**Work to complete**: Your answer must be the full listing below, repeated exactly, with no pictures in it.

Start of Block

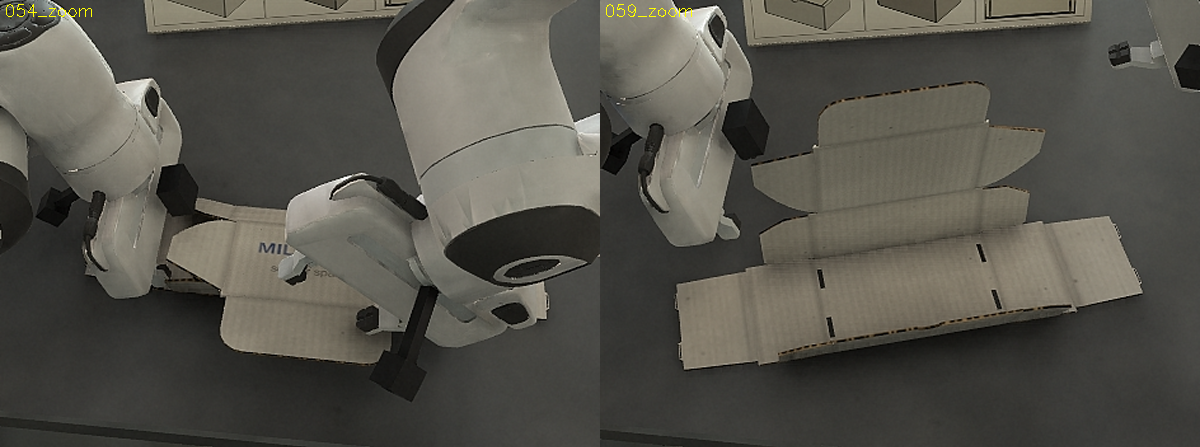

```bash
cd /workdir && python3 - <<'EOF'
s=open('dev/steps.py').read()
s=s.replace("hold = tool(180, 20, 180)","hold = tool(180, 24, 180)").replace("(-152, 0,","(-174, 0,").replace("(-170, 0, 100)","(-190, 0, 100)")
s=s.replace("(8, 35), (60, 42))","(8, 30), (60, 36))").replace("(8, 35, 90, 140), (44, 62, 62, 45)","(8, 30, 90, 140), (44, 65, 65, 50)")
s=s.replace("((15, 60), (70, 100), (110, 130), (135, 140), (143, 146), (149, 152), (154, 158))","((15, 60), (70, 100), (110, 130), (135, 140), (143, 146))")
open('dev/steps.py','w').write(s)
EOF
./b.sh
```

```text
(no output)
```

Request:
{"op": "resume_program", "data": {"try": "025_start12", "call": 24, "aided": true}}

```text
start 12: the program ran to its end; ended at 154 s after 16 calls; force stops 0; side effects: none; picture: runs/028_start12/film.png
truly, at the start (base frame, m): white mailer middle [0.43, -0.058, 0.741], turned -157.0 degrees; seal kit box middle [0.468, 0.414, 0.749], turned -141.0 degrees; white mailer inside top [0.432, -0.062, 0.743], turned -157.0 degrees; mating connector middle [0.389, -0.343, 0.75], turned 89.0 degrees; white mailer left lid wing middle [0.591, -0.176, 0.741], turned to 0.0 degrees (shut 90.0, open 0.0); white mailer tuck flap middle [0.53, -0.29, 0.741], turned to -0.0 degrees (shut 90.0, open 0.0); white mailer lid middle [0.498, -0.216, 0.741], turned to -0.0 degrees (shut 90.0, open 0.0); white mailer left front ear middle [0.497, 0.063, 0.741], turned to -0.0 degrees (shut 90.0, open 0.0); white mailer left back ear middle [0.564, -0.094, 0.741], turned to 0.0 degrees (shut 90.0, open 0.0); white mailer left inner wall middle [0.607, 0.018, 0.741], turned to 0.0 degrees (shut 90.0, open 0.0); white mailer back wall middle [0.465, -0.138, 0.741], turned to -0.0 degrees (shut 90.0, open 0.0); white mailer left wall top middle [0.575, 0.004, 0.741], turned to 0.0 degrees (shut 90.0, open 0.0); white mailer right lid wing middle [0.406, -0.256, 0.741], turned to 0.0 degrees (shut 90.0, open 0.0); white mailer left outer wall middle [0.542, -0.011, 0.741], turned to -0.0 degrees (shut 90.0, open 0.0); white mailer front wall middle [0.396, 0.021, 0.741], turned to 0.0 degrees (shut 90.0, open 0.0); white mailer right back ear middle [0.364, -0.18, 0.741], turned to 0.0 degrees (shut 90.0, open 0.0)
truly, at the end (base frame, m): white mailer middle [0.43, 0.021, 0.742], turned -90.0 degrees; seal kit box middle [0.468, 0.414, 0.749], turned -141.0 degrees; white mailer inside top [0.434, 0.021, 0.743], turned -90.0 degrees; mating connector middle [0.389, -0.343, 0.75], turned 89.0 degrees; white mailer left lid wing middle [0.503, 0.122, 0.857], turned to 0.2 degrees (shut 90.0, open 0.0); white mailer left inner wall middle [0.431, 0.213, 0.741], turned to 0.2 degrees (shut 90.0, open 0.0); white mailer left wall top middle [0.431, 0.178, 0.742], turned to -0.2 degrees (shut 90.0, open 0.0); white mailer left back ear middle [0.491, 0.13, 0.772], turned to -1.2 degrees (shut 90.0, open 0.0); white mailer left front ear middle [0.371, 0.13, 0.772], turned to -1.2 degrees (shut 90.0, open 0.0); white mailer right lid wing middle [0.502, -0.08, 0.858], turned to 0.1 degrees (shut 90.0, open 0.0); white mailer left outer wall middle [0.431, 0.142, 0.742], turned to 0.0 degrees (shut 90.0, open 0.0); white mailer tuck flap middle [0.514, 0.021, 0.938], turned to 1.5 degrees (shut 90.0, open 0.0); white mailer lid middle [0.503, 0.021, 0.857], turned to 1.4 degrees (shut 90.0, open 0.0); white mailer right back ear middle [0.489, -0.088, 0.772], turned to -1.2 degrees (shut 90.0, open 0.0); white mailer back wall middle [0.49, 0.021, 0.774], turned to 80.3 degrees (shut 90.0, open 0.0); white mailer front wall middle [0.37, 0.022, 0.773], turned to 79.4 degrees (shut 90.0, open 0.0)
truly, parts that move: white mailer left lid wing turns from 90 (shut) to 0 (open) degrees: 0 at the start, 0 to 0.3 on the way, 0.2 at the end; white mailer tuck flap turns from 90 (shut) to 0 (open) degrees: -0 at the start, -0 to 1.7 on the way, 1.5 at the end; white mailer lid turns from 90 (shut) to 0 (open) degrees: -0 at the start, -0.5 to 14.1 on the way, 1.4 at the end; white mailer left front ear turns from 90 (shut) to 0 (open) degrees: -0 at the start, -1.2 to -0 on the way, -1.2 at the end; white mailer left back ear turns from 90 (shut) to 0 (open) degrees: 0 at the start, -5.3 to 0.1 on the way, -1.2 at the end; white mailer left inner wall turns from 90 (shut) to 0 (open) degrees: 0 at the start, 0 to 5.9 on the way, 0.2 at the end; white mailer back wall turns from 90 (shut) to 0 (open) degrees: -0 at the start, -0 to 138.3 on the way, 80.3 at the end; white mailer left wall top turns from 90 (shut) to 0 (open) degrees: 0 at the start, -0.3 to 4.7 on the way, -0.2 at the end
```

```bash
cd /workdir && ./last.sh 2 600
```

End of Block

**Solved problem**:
```bash
cd /workdir && python3 - <<'EOF'
s=open('dev/steps.py').read()
s=s.replace("hold = tool(180, 20, 180)","hold = tool(180, 24, 180)").replace("(-152, 0,","(-174, 0,").replace("(-170, 0, 100)","(-190, 0, 100)")
s=s.replace("(8, 35), (60, 42))","(8, 30), (60, 36))").replace("(8, 35, 90, 140), (44, 62, 62, 45)","(8, 30, 90, 140), (44, 65, 65, 50)")
s=s.replace("((15, 60), (70, 100), (110, 130), (135, 140), (143, 146), (149, 152), (154, 158))","((15, 60), (70, 100), (110, 130), (135, 140), (143, 146))")
open('dev/steps.py','w').write(s)
EOF
./b.sh
```

```text
(no output)
```

Request:
{"op": "resume_program", "data": {"try": "025_start12", "call": 24, "aided": true}}

```text
start 12: the program ran to its end; ended at 154 s after 16 calls; force stops 0; side effects: none; picture: runs/028_start12/film.png
truly, at the start (base frame, m): white mailer middle [0.43, -0.058, 0.741], turned -157.0 degrees; seal kit box middle [0.468, 0.414, 0.749], turned -141.0 degrees; white mailer inside top [0.432, -0.062, 0.743], turned -157.0 degrees; mating connector middle [0.389, -0.343, 0.75], turned 89.0 degrees; white mailer left lid wing middle [0.591, -0.176, 0.741], turned to 0.0 degrees (shut 90.0, open 0.0); white mailer tuck flap middle [0.53, -0.29, 0.741], turned to -0.0 degrees (shut 90.0, open 0.0); white mailer lid middle [0.498, -0.216, 0.741], turned to -0.0 degrees (shut 90.0, open 0.0); white mailer left front ear middle [0.497, 0.063, 0.741], turned to -0.0 degrees (shut 90.0, open 0.0); white mailer left back ear middle [0.564, -0.094, 0.741], turned to 0.0 degrees (shut 90.0, open 0.0); white mailer left inner wall middle [0.607, 0.018, 0.741], turned to 0.0 degrees (shut 90.0, open 0.0); white mailer back wall middle [0.465, -0.138, 0.741], turned to -0.0 degrees (shut 90.0, open 0.0); white mailer left wall top middle [0.575, 0.004, 0.741], turned to 0.0 degrees (shut 90.0, open 0.0); white mailer right lid wing middle [0.406, -0.256, 0.741], turned to 0.0 degrees (shut 90.0, open 0.0); white mailer left outer wall middle [0.542, -0.011, 0.741], turned to -0.0 degrees (shut 90.0, open 0.0); white mailer front wall middle [0.396, 0.021, 0.741], turned to 0.0 degrees (shut 90.0, open 0.0); white mailer right back ear middle [0.364, -0.18, 0.741], turned to 0.0 degrees (shut 90.0, open 0.0)
truly, at the end (base frame, m): white mailer middle [0.43, 0.021, 0.742], turned -90.0 degrees; seal kit box middle [0.468, 0.414, 0.749], turned -141.0 degrees; white mailer inside top [0.434, 0.021, 0.743], turned -90.0 degrees; mating connector middle [0.389, -0.343, 0.75], turned 89.0 degrees; white mailer left lid wing middle [0.503, 0.122, 0.857], turned to 0.2 degrees (shut 90.0, open 0.0); white mailer left inner wall middle [0.431, 0.213, 0.741], turned to 0.2 degrees (shut 90.0, open 0.0); white mailer left wall top middle [0.431, 0.178, 0.742], turned to -0.2 degrees (shut 90.0, open 0.0); white mailer left back ear middle [0.491, 0.13, 0.772], turned to -1.2 degrees (shut 90.0, open 0.0); white mailer left front ear middle [0.371, 0.13, 0.772], turned to -1.2 degrees (shut 90.0, open 0.0); white mailer right lid wing middle [0.502, -0.08, 0.858], turned to 0.1 degrees (shut 90.0, open 0.0); white mailer left outer wall middle [0.431, 0.142, 0.742], turned to 0.0 degrees (shut 90.0, open 0.0); white mailer tuck flap middle [0.514, 0.021, 0.938], turned to 1.5 degrees (shut 90.0, open 0.0); white mailer lid middle [0.503, 0.021, 0.857], turned to 1.4 degrees (shut 90.0, open 0.0); white mailer right back ear middle [0.489, -0.088, 0.772], turned to -1.2 degrees (shut 90.0, open 0.0); white mailer back wall middle [0.49, 0.021, 0.774], turned to 80.3 degrees (shut 90.0, open 0.0); white mailer front wall middle [0.37, 0.022, 0.773], turned to 79.4 degrees (shut 90.0, open 0.0)
truly, parts that move: white mailer left lid wing turns from 90 (shut) to 0 (open) degrees: 0 at the start, 0 to 0.3 on the way, 0.2 at the end; white mailer tuck flap turns from 90 (shut) to 0 (open) degrees: -0 at the start, -0 to 1.7 on the way, 1.5 at the end; white mailer lid turns from 90 (shut) to 0 (open) degrees: -0 at the start, -0.5 to 14.1 on the way, 1.4 at the end; white mailer left front ear turns from 90 (shut) to 0 (open) degrees: -0 at the start, -1.2 to -0 on the way, -1.2 at the end; white mailer left back ear turns from 90 (shut) to 0 (open) degrees: 0 at the start, -5.3 to 0.1 on the way, -1.2 at the end; white mailer left inner wall turns from 90 (shut) to 0 (open) degrees: 0 at the start, 0 to 5.9 on the way, 0.2 at the end; white mailer back wall turns from 90 (shut) to 0 (open) degrees: -0 at the start, -0 to 138.3 on the way, 80.3 at the end; white mailer left wall top turns from 90 (shut) to 0 (open) degrees: 0 at the start, -0.3 to 4.7 on the way, -0.2 at the end
```

```bash
cd /workdir && ./last.sh 2 600
```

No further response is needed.